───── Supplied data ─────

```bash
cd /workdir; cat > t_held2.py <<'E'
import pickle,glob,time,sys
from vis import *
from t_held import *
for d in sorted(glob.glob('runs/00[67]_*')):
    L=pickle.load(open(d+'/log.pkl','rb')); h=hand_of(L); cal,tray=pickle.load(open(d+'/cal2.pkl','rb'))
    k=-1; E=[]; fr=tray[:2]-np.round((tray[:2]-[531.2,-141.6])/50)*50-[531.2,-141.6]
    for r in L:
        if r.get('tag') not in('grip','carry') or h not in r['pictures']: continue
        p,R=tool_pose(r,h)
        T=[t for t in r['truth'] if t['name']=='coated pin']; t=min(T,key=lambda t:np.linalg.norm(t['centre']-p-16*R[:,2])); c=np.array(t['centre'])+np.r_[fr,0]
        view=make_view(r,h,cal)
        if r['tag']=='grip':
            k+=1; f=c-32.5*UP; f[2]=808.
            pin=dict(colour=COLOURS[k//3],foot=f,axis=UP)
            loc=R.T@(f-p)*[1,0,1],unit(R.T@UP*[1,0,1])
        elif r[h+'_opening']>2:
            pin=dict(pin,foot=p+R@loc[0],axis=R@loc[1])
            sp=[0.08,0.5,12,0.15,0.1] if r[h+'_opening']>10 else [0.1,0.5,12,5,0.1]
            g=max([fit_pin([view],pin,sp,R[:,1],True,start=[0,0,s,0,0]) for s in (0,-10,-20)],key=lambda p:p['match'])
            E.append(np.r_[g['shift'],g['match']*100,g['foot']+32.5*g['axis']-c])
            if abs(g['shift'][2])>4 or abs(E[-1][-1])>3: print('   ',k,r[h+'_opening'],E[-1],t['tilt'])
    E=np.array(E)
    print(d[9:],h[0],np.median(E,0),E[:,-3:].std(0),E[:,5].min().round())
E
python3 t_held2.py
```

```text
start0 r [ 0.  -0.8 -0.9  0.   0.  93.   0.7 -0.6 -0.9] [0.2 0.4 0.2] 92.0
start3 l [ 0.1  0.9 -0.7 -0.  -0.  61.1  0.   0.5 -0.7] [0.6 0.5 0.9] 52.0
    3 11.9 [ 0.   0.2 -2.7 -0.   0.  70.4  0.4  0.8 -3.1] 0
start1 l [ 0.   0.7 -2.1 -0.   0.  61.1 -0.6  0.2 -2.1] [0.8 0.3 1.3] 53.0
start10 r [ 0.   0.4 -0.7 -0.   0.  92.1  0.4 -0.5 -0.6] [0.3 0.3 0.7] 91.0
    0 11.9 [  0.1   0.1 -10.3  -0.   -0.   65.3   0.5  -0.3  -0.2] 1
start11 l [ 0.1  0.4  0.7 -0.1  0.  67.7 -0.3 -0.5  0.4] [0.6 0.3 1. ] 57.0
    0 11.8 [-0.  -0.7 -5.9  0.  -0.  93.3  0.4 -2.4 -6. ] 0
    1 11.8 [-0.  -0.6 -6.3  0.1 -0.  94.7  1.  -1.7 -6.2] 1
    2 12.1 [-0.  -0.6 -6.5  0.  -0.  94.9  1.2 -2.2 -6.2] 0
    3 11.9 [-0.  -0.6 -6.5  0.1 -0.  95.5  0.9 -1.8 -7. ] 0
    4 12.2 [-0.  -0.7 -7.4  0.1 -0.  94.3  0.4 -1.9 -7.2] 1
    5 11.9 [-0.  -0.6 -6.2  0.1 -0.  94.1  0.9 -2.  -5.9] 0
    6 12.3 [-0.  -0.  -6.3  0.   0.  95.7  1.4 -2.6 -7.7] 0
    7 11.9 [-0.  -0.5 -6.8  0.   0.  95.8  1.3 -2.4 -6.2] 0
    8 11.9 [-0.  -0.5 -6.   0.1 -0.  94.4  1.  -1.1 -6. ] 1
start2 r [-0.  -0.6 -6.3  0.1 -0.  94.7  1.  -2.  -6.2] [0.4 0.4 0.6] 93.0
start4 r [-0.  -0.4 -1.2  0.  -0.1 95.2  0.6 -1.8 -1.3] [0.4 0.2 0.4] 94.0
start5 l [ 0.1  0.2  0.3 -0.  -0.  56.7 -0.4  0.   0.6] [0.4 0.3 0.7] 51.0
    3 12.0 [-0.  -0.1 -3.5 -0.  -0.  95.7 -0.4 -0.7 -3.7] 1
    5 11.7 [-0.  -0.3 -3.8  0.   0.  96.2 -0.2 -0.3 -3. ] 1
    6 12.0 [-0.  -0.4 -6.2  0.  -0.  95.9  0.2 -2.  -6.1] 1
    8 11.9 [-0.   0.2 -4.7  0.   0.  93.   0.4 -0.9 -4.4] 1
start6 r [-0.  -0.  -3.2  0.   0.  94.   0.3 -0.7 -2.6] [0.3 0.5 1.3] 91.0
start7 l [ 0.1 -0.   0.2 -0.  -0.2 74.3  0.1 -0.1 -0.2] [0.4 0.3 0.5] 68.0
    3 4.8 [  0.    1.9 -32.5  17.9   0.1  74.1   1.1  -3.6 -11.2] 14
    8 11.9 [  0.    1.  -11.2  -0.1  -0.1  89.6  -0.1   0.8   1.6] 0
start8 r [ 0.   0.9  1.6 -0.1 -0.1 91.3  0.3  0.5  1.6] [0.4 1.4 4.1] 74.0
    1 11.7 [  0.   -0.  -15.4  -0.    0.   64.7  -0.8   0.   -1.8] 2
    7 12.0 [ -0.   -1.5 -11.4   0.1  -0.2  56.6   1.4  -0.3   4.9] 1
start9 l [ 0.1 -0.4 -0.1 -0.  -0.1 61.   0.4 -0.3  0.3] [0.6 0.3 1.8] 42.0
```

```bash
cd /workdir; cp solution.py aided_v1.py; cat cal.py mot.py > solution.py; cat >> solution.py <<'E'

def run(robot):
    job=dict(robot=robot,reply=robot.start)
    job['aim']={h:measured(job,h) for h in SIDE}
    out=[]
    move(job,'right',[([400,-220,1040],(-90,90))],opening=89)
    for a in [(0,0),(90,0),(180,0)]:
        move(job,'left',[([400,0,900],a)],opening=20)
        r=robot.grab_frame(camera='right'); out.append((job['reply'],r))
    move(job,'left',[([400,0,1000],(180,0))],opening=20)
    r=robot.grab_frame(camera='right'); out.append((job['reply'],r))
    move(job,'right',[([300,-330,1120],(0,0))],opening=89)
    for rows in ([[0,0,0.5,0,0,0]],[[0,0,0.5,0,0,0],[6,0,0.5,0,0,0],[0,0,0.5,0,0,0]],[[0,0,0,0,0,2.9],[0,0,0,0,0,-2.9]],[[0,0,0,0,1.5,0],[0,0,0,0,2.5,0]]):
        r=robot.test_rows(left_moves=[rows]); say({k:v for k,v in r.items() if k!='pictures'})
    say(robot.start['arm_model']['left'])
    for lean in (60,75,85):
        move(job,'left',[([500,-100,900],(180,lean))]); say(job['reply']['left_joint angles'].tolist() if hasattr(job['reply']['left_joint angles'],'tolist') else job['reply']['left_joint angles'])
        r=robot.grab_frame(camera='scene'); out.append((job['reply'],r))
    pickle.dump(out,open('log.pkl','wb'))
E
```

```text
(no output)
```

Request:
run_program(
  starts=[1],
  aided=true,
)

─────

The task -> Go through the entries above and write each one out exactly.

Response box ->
```bash
cd /workdir; cat > t_held2.py <<'E'
import pickle,glob,time,sys
from vis import *
from t_held import *
for d in sorted(glob.glob('runs/00[67]_*')):
    L=pickle.load(open(d+'/log.pkl','rb')); h=hand_of(L); cal,tray=pickle.load(open(d+'/cal2.pkl','rb'))
    k=-1; E=[]; fr=tray[:2]-np.round((tray[:2]-[531.2,-141.6])/50)*50-[531.2,-141.6]
    for r in L:
        if r.get('tag') not in('grip','carry') or h not in r['pictures']: continue
        p,R=tool_pose(r,h)
        T=[t for t in r['truth'] if t['name']=='coated pin']; t=min(T,key=lambda t:np.linalg.norm(t['centre']-p-16*R[:,2])); c=np.array(t['centre'])+np.r_[fr,0]
        view=make_view(r,h,cal)
        if r['tag']=='grip':
            k+=1; f=c-32.5*UP; f[2]=808.
            pin=dict(colour=COLOURS[k//3],foot=f,axis=UP)
            loc=R.T@(f-p)*[1,0,1],unit(R.T@UP*[1,0,1])
        elif r[h+'_opening']>2:
            pin=dict(pin,foot=p+R@loc[0],axis=R@loc[1])
            sp=[0.08,0.5,12,0.15,0.1] if r[h+'_opening']>10 else [0.1,0.5,12,5,0.1]
            g=max([fit_pin([view],pin,sp,R[:,1],True,start=[0,0,s,0,0]) for s in (0,-10,-20)],key=lambda p:p['match'])
            E.append(np.r_[g['shift'],g['match']*100,g['foot']+32.5*g['axis']-c])
            if abs(g['shift'][2])>4 or abs(E[-1][-1])>3: print('   ',k,r[h+'_opening'],E[-1],t['tilt'])
    E=np.array(E)
    print(d[9:],h[0],np.median(E,0),E[:,-3:].std(0),E[:,5].min().round())
E
python3 t_held2.py
```

```text
start0 r [ 0.  -0.8 -0.9  0.   0.  93.   0.7 -0.6 -0.9] [0.2 0.4 0.2] 92.0
start3 l [ 0.1  0.9 -0.7 -0.  -0.  61.1  0.   0.5 -0.7] [0.6 0.5 0.9] 52.0
    3 11.9 [ 0.   0.2 -2.7 -0.   0.  70.4  0.4  0.8 -3.1] 0
start1 l [ 0.   0.7 -2.1 -0.   0.  61.1 -0.6  0.2 -2.1] [0.8 0.3 1.3] 53.0
start10 r [ 0.   0.4 -0.7 -0.   0.  92.1  0.4 -0.5 -0.6] [0.3 0.3 0.7] 91.0
    0 11.9 [  0.1   0.1 -10.3  -0.   -0.   65.3   0.5  -0.3  -0.2] 1
start11 l [ 0.1  0.4  0.7 -0.1  0.  67.7 -0.3 -0.5  0.4] [0.6 0.3 1. ] 57.0
    0 11.8 [-0.  -0.7 -5.9  0.  -0.  93.3  0.4 -2.4 -6. ] 0
    1 11.8 [-0.  -0.6 -6.3  0.1 -0.  94.7  1.  -1.7 -6.2] 1
    2 12.1 [-0.  -0.6 -6.5  0.  -0.  94.9  1.2 -2.2 -6.2] 0
    3 11.9 [-0.  -0.6 -6.5  0.1 -0.  95.5  0.9 -1.8 -7. ] 0
    4 12.2 [-0.  -0.7 -7.4  0.1 -0.  94.3  0.4 -1.9 -7.2] 1
    5 11.9 [-0.  -0.6 -6.2  0.1 -0.  94.1  0.9 -2.  -5.9] 0
    6 12.3 [-0.  -0.  -6.3  0.   0.  95.7  1.4 -2.6 -7.7] 0
    7 11.9 [-0.  -0.5 -6.8  0.   0.  95.8  1.3 -2.4 -6.2] 0
    8 11.9 [-0.  -0.5 -6.   0.1 -0.  94.4  1.  -1.1 -6. ] 1
start2 r [-0.  -0.6 -6.3  0.1 -0.  94.7  1.  -2.  -6.2] [0.4 0.4 0.6] 93.0
start4 r [-0.  -0.4 -1.2  0.  -0.1 95.2  0.6 -1.8 -1.3] [0.4 0.2 0.4] 94.0
start5 l [ 0.1  0.2  0.3 -0.  -0.  56.7 -0.4  0.   0.6] [0.4 0.3 0.7] 51.0
    3 12.0 [-0.  -0.1 -3.5 -0.  -0.  95.7 -0.4 -0.7 -3.7] 1
    5 11.7 [-0.  -0.3 -3.8  0.   0.  96.2 -0.2 -0.3 -3. ] 1
    6 12.0 [-0.  -0.4 -6.2  0.  -0.  95.9  0.2 -2.  -6.1] 1
    8 11.9 [-0.   0.2 -4.7  0.   0.  93.   0.4 -0.9 -4.4] 1
start6 r [-0.  -0.  -3.2  0.   0.  94.   0.3 -0.7 -2.6] [0.3 0.5 1.3] 91.0
start7 l [ 0.1 -0.   0.2 -0.  -0.2 74.3  0.1 -0.1 -0.2] [0.4 0.3 0.5] 68.0
    3 4.8 [  0.    1.9 -32.5  17.9   0.1  74.1   1.1  -3.6 -11.2] 14
    8 11.9 [  0.    1.  -11.2  -0.1  -0.1  89.6  -0.1   0.8   1.6] 0
start8 r [ 0.   0.9  1.6 -0.1 -0.1 91.3  0.3  0.5  1.6] [0.4 1.4 4.1] 74.0
    1 11.7 [  0.   -0.  -15.4  -0.    0.   64.7  -0.8   0.   -1.8] 2
    7 12.0 [ -0.   -1.5 -11.4   0.1  -0.2  56.6   1.4  -0.3   4.9] 1
start9 l [ 0.1 -0.4 -0.1 -0.  -0.1 61.   0.4 -0.3  0.3] [0.6 0.3 1.8] 42.0
```

```bash
cd /workdir; cp solution.py aided_v1.py; cat cal.py mot.py > solution.py; cat >> solution.py <<'E'

def run(robot):
    job=dict(robot=robot,reply=robot.start)
    job['aim']={h:measured(job,h) for h in SIDE}
    out=[]
    move(job,'right',[([400,-220,1040],(-90,90))],opening=89)
    for a in [(0,0),(90,0),(180,0)]:
        move(job,'left',[([400,0,900],a)],opening=20)
        r=robot.grab_frame(camera='right'); out.append((job['reply'],r))
    move(job,'left',[([400,0,1000],(180,0))],opening=20)
    r=robot.grab_frame(camera='right'); out.append((job['reply'],r))
    move(job,'right',[([300,-330,1120],(0,0))],opening=89)
    for rows in ([[0,0,0.5,0,0,0]],[[0,0,0.5,0,0,0],[6,0,0.5,0,0,0],[0,0,0.5,0,0,0]],[[0,0,0,0,0,2.9],[0,0,0,0,0,-2.9]],[[0,0,0,0,1.5,0],[0,0,0,0,2.5,0]]):
        r=robot.test_rows(left_moves=[rows]); say({k:v for k,v in r.items() if k!='pictures'})
    say(robot.start['arm_model']['left'])
    for lean in (60,75,85):
        move(job,'left',[([500,-100,900],(180,lean))]); say(job['reply']['left_joint angles'].tolist() if hasattr(job['reply']['left_joint angles'],'tolist') else job['reply']['left_joint angles'])
        r=robot.grab_frame(camera='scene'); out.append((job['reply'],r))
    pickle.dump(out,open('log.pkl','wb'))
E
```

```text
(no output)
```

Request:
run_program(
  starts=[1],
  aided=true,
)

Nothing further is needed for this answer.